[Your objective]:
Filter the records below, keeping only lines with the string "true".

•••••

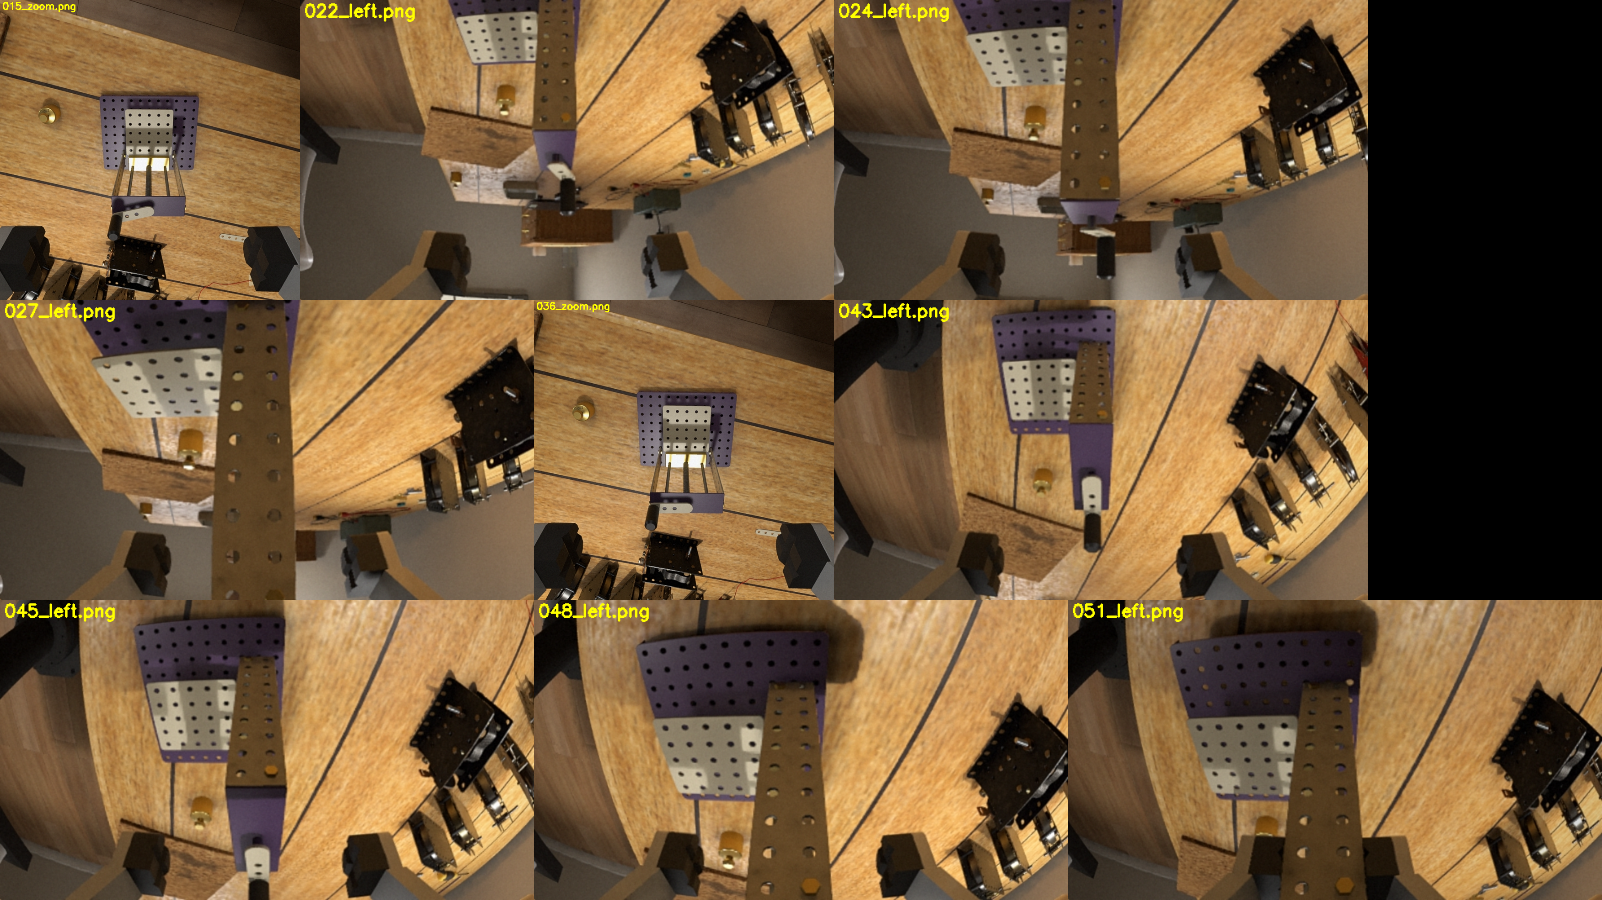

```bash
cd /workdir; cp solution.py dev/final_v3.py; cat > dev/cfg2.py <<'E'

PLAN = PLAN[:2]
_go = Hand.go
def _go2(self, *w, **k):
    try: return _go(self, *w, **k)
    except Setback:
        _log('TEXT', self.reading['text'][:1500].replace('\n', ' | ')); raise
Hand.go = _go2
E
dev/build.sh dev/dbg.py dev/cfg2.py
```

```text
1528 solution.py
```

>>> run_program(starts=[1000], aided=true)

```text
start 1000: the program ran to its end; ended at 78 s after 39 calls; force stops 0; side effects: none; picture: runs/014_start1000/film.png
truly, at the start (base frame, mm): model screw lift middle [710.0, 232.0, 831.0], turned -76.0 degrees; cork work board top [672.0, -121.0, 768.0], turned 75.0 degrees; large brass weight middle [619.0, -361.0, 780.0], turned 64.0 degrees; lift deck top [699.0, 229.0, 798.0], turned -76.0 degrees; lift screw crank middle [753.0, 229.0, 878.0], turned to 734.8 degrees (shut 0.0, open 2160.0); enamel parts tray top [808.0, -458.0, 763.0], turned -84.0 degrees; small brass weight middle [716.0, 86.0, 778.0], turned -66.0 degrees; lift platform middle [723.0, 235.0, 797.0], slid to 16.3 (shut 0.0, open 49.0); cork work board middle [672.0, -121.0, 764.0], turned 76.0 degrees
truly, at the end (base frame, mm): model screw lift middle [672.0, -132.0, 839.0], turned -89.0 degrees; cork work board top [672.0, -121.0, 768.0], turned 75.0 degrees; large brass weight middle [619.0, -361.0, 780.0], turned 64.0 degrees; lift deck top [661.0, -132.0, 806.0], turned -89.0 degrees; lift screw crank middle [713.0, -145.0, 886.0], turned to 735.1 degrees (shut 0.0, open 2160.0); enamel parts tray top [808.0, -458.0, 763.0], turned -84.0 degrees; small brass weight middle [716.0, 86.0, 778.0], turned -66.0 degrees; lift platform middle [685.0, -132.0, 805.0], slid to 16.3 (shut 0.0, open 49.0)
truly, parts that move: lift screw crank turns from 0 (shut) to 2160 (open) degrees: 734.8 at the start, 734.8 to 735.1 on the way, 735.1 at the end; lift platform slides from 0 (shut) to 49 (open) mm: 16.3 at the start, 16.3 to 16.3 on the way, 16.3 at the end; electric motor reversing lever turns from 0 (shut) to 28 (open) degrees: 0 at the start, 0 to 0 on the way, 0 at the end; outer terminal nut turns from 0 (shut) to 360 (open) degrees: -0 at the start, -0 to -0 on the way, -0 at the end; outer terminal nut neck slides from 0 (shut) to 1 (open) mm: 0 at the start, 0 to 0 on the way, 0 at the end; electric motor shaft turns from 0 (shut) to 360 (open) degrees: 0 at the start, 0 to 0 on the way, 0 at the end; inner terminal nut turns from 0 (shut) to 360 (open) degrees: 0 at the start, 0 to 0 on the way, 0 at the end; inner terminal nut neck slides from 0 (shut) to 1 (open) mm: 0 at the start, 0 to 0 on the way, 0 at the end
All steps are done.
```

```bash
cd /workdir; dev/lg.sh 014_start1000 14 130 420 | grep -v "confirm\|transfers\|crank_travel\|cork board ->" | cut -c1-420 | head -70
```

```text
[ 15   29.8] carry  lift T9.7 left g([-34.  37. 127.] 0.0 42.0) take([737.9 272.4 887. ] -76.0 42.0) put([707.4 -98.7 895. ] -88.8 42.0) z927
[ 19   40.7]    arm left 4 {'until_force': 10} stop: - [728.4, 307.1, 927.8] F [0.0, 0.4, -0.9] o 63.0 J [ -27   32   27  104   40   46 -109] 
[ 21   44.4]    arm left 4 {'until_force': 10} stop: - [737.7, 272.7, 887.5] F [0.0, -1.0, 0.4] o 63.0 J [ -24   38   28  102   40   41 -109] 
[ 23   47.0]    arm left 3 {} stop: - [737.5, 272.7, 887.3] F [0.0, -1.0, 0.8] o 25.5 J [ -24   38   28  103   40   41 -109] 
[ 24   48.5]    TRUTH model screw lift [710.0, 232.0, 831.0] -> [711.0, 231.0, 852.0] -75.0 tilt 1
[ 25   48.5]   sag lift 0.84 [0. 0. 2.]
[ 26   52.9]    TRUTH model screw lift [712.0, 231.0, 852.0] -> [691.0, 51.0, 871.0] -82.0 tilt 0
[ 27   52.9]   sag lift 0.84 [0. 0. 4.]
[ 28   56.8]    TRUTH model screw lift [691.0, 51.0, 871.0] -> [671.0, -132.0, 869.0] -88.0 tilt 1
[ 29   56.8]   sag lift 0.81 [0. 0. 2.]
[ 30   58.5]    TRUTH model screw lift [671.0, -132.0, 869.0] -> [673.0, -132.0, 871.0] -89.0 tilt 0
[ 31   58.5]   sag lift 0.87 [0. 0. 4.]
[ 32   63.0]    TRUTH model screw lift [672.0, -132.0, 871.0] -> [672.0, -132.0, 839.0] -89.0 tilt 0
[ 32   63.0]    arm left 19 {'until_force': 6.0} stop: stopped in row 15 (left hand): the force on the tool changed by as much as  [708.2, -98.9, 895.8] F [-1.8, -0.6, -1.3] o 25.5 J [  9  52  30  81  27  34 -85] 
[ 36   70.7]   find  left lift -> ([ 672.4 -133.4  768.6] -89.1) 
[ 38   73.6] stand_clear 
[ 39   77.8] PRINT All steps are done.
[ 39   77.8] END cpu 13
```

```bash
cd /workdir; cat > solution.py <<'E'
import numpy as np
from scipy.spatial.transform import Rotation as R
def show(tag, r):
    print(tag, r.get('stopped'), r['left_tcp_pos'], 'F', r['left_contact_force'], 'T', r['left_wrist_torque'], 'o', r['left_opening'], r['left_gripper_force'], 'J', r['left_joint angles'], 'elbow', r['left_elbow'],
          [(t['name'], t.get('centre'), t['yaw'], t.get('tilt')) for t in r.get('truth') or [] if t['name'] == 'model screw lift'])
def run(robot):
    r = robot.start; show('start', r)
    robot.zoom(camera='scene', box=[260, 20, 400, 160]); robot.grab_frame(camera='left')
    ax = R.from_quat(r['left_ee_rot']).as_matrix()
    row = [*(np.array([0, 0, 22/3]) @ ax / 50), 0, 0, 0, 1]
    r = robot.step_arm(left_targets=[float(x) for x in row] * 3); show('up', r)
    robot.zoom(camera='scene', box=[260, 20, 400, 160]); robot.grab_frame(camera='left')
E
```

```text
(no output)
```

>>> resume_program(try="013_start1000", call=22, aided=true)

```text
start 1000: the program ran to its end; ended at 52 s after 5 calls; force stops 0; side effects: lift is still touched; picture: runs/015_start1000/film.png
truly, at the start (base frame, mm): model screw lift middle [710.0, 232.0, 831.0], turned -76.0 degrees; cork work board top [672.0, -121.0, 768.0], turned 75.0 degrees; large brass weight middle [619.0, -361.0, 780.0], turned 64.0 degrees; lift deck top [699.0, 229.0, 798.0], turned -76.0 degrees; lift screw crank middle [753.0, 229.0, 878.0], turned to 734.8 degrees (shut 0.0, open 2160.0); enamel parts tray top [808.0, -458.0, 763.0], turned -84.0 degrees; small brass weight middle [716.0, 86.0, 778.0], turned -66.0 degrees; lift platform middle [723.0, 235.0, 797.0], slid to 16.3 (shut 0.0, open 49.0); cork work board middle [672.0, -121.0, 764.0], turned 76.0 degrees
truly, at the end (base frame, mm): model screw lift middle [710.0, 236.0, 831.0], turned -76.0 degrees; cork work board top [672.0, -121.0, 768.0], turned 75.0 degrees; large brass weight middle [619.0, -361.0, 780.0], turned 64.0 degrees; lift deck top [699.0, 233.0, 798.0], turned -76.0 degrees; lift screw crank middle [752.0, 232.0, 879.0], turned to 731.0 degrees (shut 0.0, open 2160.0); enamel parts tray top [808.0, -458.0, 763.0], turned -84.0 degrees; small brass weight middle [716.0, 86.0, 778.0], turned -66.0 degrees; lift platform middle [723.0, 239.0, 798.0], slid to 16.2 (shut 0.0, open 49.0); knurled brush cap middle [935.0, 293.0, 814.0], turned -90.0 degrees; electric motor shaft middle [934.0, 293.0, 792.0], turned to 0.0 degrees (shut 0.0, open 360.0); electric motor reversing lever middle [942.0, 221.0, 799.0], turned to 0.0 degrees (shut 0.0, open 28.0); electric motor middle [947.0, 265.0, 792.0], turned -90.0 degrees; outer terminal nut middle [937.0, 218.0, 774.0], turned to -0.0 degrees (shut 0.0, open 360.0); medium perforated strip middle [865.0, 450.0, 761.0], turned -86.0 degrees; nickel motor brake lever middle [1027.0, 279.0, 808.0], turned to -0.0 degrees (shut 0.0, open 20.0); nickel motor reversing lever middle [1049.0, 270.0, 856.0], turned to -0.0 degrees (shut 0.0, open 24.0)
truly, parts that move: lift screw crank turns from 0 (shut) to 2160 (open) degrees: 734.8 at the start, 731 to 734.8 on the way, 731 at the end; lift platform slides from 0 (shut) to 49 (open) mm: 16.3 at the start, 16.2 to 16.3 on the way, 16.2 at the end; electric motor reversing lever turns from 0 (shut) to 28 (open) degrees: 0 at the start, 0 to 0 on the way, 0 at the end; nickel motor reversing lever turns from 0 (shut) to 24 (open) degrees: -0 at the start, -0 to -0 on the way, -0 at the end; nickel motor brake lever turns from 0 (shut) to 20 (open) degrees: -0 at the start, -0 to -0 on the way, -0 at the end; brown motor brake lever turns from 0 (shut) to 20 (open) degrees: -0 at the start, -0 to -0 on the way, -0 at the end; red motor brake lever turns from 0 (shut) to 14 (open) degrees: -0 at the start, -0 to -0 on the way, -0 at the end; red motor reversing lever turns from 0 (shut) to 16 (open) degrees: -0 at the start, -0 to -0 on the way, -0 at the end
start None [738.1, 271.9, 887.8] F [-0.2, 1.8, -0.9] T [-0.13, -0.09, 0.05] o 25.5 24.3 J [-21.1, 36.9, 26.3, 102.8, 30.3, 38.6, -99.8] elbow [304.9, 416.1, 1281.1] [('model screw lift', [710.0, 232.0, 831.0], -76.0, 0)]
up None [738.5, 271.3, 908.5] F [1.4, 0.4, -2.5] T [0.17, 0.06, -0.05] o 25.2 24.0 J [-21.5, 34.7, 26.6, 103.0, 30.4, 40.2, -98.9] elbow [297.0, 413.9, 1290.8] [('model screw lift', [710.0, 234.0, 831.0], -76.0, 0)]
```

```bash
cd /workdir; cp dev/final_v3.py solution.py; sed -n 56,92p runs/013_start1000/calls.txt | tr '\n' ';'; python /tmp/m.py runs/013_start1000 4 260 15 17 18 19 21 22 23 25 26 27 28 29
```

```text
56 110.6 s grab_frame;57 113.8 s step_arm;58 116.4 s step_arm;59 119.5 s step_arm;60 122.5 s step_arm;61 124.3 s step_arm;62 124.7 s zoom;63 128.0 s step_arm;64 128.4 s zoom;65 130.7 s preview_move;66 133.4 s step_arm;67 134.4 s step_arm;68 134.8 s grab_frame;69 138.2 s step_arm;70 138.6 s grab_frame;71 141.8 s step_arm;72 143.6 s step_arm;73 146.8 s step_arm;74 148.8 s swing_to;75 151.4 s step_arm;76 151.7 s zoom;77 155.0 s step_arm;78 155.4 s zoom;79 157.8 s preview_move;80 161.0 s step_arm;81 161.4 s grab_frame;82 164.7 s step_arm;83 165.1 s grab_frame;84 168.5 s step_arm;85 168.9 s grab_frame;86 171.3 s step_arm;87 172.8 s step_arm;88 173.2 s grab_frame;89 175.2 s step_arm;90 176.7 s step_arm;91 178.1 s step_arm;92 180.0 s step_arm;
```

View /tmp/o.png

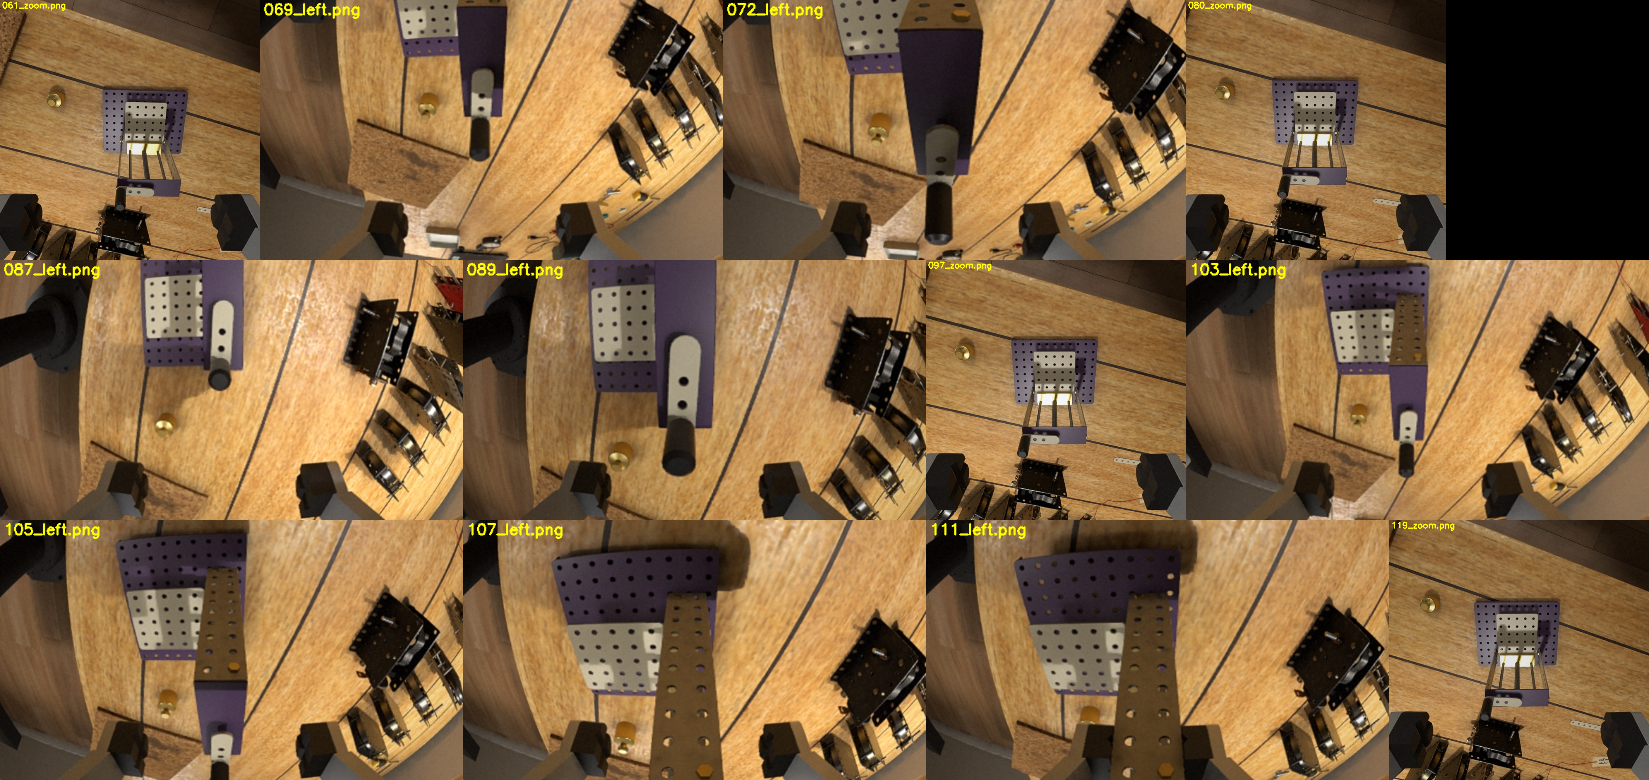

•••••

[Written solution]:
>>> run_program(starts=[1000], aided=true)
>>> resume_program(try="013_start1000", call=22, aided=true)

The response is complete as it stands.